Interpréter des personnages détestés

Dans les communautés de rôlistes sur internet, je sais qu'il existe une phrase qui, à l'instant où je la prononce, provoque des roulements d'yeux et des grognements du genre « oh, tu es ce genre de joueuse ». C'est la phrase « Je joue un kender (1)  ».

 

Des visions d'horreur dansent alors dans l'esprit des gens, telles des friandises dans l'esprit des enfants la veille de Noël : kleptomanie, personnage détestable, joueur égocentrique accaparant le devant de la scène... Pourtant, lorsque j'applique ma façon de jouer un kender à un autre type de personnage, comme une jeune fille magicienne un peu surexcitée ou un hengeyokai (2) voleur, tout le monde passe un bon moment et personne ne bronche. Il existe beaucoup d'archétypes qui rentrent dans la catégorie des personnages chiants : le paladin loyal-con, le bagarreur solitaire, un Gungan. Évidemment, les autres persos ont du mal à faire équipe avec eux, mais ils ont autant de chances que les autres d'être des personnages capables de faire des trucs géniaux. Alors pourquoi est-ce que l’on préjuge que certaines races ou classes sont responsables des mauvaises expériences de jeu, puisque nous sommes tous autour d'une table pour jouer ensemble ?

Attends, tu veux jouer un quoi ?

Les gens font plusieurs suppositions lorsque vous dites vouloir jouer un personnage « chiant » :

  • vous ne partagerez le devant de la scène avec personne ;
  • vous prendrez des décisions sans vous soucier de ce que le reste du groupe voudrait faire ;
  • vous ferez les poches aux membres du groupe/ferez exprès d'agir contre le groupe d'une façon ou d'une autre ;
  • vous utiliserez ce personnage comme une excuse pour agir comme un connard.

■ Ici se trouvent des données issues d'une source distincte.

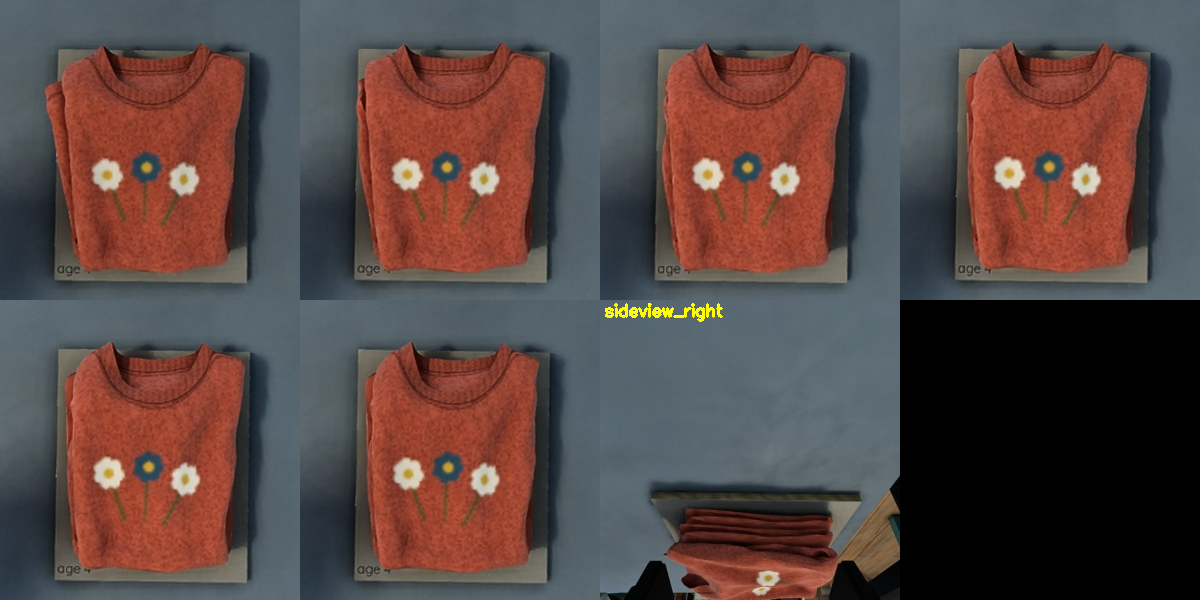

Malheureusement, il existe des personnes qui aiment jouer de cette façon, sans respecter leurs amis autour de la table, et qui sont majoritairement attirés par les races/personnages qui leur donneront une bonne excuse pour jouer ainsi. Si vous en êtes arrivé à exclure les kenders de vos parties, grand bien vous fasse, je vous comprends.

Je m'appelle Shellzy Oakjumper, très ravie de vous rencontrer !

J'ai joué un kender dans ma toute première campagne de Donjons et Dragons, sans savoir dans quoi je m'engageais. Pendant deux ans, ce fut une campagne de parties hebdomadaires, avec le kender et la totale. Dans un premier temps, j'ai pensé que mon perso était un peu problématique, mais très vite, nous avons trouvé le rythme nécessaire pour que tout le monde y trouve son compte ; sachant que nous étions nombreux à être novices, nous avions tous une marge de progression de toute façon. Très vite, Shellzy Oakjumper devint le personnage sans peur du groupe, responsable des discussions, des jets de Charisme, et bien sûr, de toutes les situations requérant de la discrétion. La jouer revint à tâtonner pour mettre en place quelques règles sociales bien précises afin que tout se passe bien :

  • Ne pas voler les membres du groupe (j'ai appris ça à mes dépends, erreur de jeunesse !) ;
  • Laisser les autres personnages mener le groupe, dès que cela paraissait sensé ;
  • Accepter que les autres joueurs puissent m'arrêter quand mes actions leur déplaisaient... ou les supplier de le faire quand je me rendais compte qu’ils allaient me laisser faire ;
  • Parler comme un kender, autrement dit beaucoup et très vite, mais uniquement pendant mon tour (et ne jamais, jamais espérer finir cette histoire sur mon oncle Trapspringer, histoire qui m'a attiré des ennuis la seule fois où les autres joueurs voulaient vraiment que je la finisse).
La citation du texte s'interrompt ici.